From Publishers Weekly
Bachelor lawyer Abraham Lincoln shared a bed with Illinois storekeeper Joshua Speed for three years starting in 1839. Because of its portrayal of a lesbian "Boston marriage," Henry James's The Bostonians was omitted from the 26-volume Scribner edition of his works published 1907-1917. The facts recounted in this chronicle of gay and lesbian history from Walt Whitman to the movie Philadelphia range from the trivial to the interesting to the revelatory, with chapter-length narratives on the Harlem Renaissance and Paris in the 1920s; the Oscar Wilde and Radclyffe Hall trials; the romantic relationships between Eleanor Roosevelt and reporter Lorena Hickok; homosexual entanglements among the Bloomsbury set; and Native American men who dressed and lived as women. Miller (Out in America) uses a conventional textbook style that at times infuriates with the simplicity of its tone. Although he uses fairly well-known primary source material, his excerpts are intriguing: A moving passage from Marvin Leibman's Coming Out Conservative illustrates his experience with discrimination in the military during WWII; Gide's autobiography recaptures his impression of meeting Wilde and Lord Alfred Douglas at 25. This overview shows how some recent advances merely reprise gains made and lost in the past; while some past activities outdid anything in the present. Photos not seen by PW.
Copyright 1995 Reed Business Information, Inc.
From Booklist
Miller applies his sturdy journalist's prose to the task of producing a popular history of gay men and lesbians since the coining of the word
homosexuality in an anonymous German pamphlet in 1869. Drawing on the large library of self-consciously gay scholarship amassed since the 1969 birth of gay liberation, Miller treats each major topic as it arises in the historical record. Many of the resulting 31 chapters include, besides the main narrative, excerpts from writings and sidebars on figures or developments germane to the chapter subjects.

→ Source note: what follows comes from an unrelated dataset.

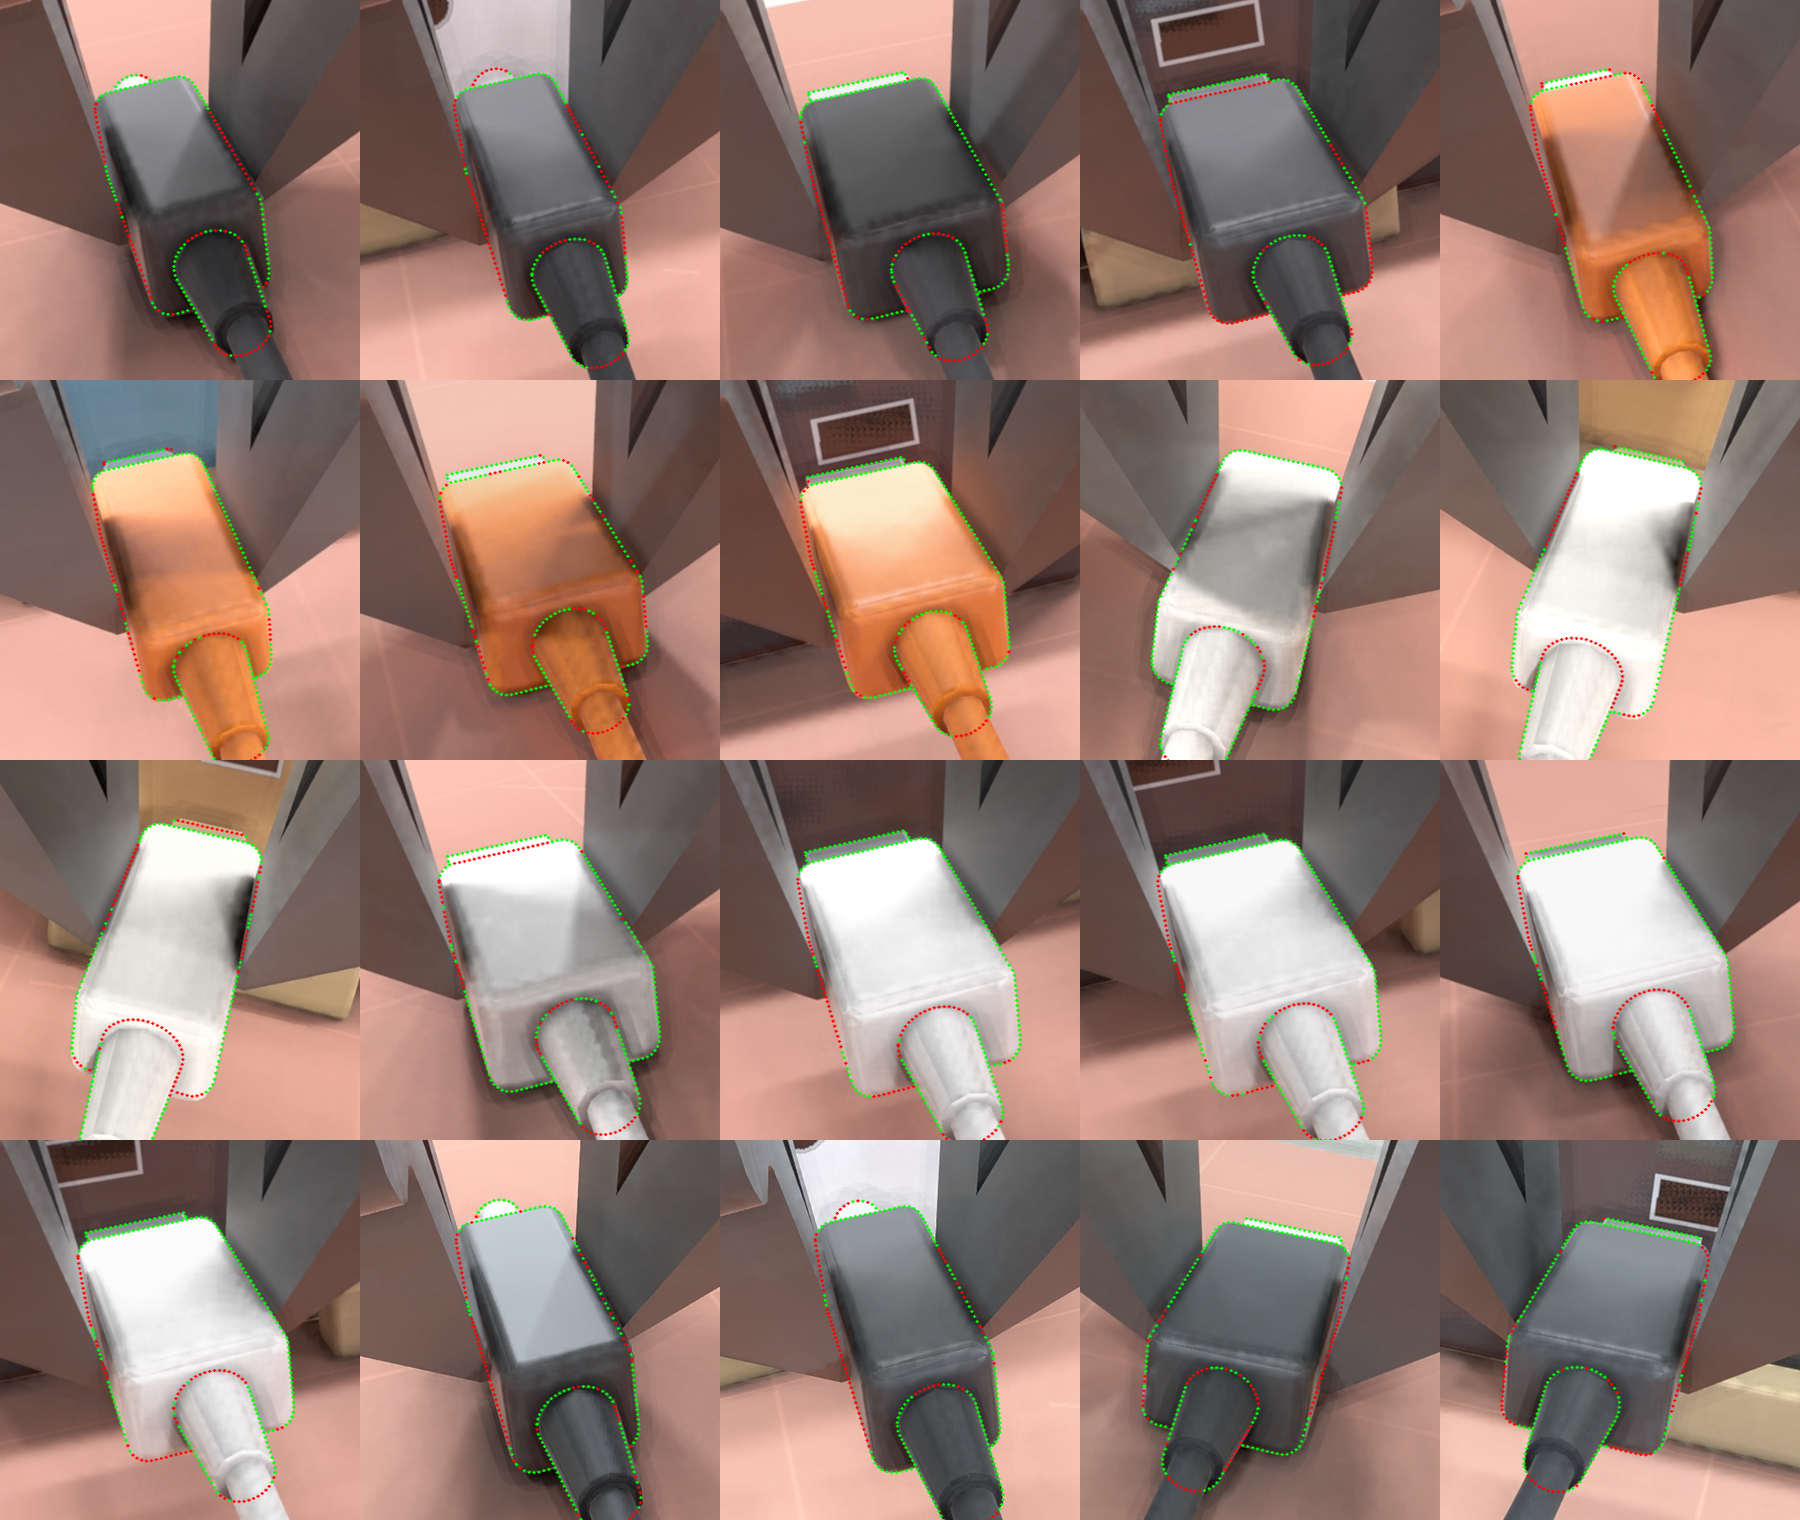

Although Miller covers recent developments in other parts of the world quite well, this is, because of the way gay history has unfolded during the past 125 years, an account of events primarily in the West--indeed, mostly in the U.S. Reflecting, perhaps, the secular and leftist biases rampant among gay writers and activists, Miller overlooks two major developments--the growth of gay religious groups and the burgeoning of political conservatism among gay male intellectuals--but he's no radical toady, and what he does cover he presents fairly and very accessibly.